Hornswoggle is a verb and is pronounced
'horn-swah-gêl. It used to connote the idea that someone has been cheated. Sometimes a hornswoggle can be disguised as a noun or adjective. Someone who hornswoggles, of course, is a hornswoggler or to decribe a moment of surprise,
"Well, I'll be hornswoggled! ! !"
Typically a hornswoggle includes money but is not required. "J.A. hornswoggled more than a dozen of us with his scheme to develop property in the Sonoran Desert."
Some synonyms for hornswaggle would be along the lines of a deception.
To play a trick on, fool, make one look silly, outsmart, bluff, sham, fudge, outwit, hoodwink, wheel and deal, sell a gold brick, fake someone out, diddle, bamboozle, make a wally of, and rip off.
The American Heritage® Dictionary of the English Language says that they aren't really sure where the word originated but think it may have been in the northen and western areas of the US. Perhaps as a way to poke a little fun at greenhorns from back east. "Hornswoggle" first appeared in print in Kentucky in 1829 probably from Mathews' 1829 Beginnings of American English: "Hornswoggle, to embarrass irretrievably."Why there's even a joke to be found online about a hornswaggle of another kind.
Two women in a one horse town both had daughters, each of marriageable age. But there were no prospective husbands in town due to shootings, running off with outlaws and drunk riding. And there was no chance at all of any bridegrooms turning up.
The two mothers pooled their meager resources, advertised, and sure enough, they got results: twin brothers in the next town were looking for wives. The twin bridegrooms were sent for but along the way they met up with outlaws. One was killed, but the other escaped.
Upon his arrival, the mothers were in immediate conflict as to whom the surviving twin belonged. They were going to kill each other over it. After all, each had a daughter's future at stake. They took the case to Judge A.K. Hornswoggle, alcoholic, disbarred, but with Solomonic frontier wisdom.
After due deliberation, Hornswoggle ruled that the young man be chopped in half and one half awarded to each daughter. The first mother was outraged. If Hornswoggle wasn't drunk or stupid, he was a monster for suggesting such a thing.
The second mother thought it would not be a bad solution.
And pointing to the second mother, Hornswoggle said, "Your daughter gets him. You're the real mother-in-law."
Some dictionaries call it a
fancfied word meaning that someone may have just pulled it out of thin air and mentioning words of similar kind from the mid 1800's; "
absquatulate, also first appearing in the 1820s,
skedaddle, first attested in 1861 in Missouri, and
discombobulate, first recorded in 1916. hmmmmm I never heard any
southerners use a word like absquatulate though. "
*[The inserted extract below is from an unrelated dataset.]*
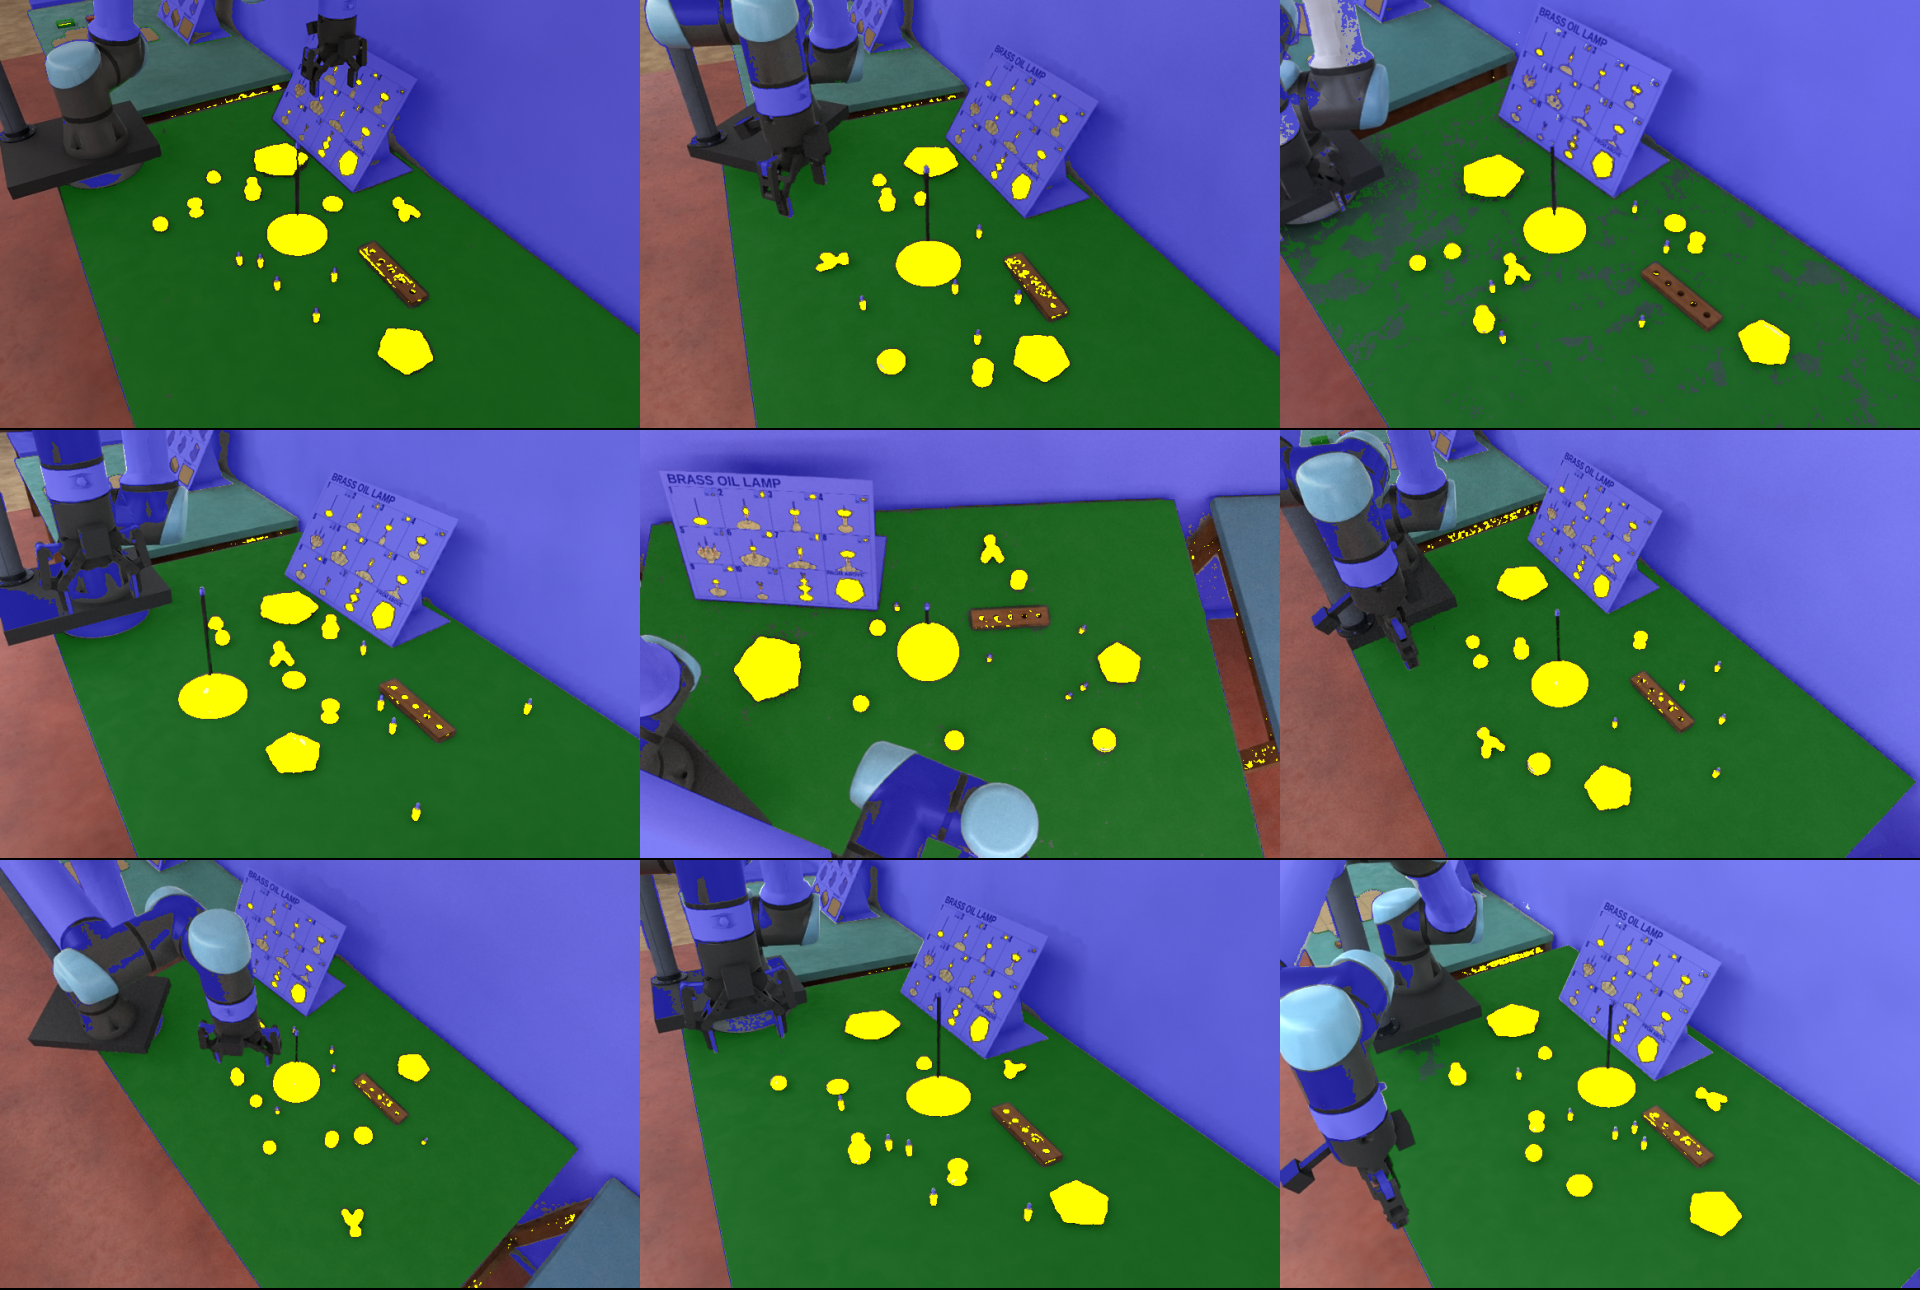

Bamboozle" which is closer to what it means today first appeared in England around 1700, indicating an earlier tradition of such concocted words says, Dr. Language at yourDictionary.com.
A Dictionary of the Old West by Peter Watts published in 1977 relates this interesting but hard to pin down explanation. According to him, a cow that has been lassoed around the neck with a "catch rope" will "hornswoggle" that is it will twist and wag its head around frantically in an attempt to get free of the rope. A cowboy who allows the cow to succeed is then said to have been "hornswoggled."
Perhaps it's the horn part of the word that brings to mind steer wrestling, or maybe because it sounds like hogtied . Charles Earle Funk points out in Horsefeathers and Other Curious Words (1958), turn-of-the-century Kentucky is well known for a culture of frontiersmen who were always trying to outdo each other with "highfalutin words."
Still it's a handy word to have around and I kind of like the way it rolls off the tongue.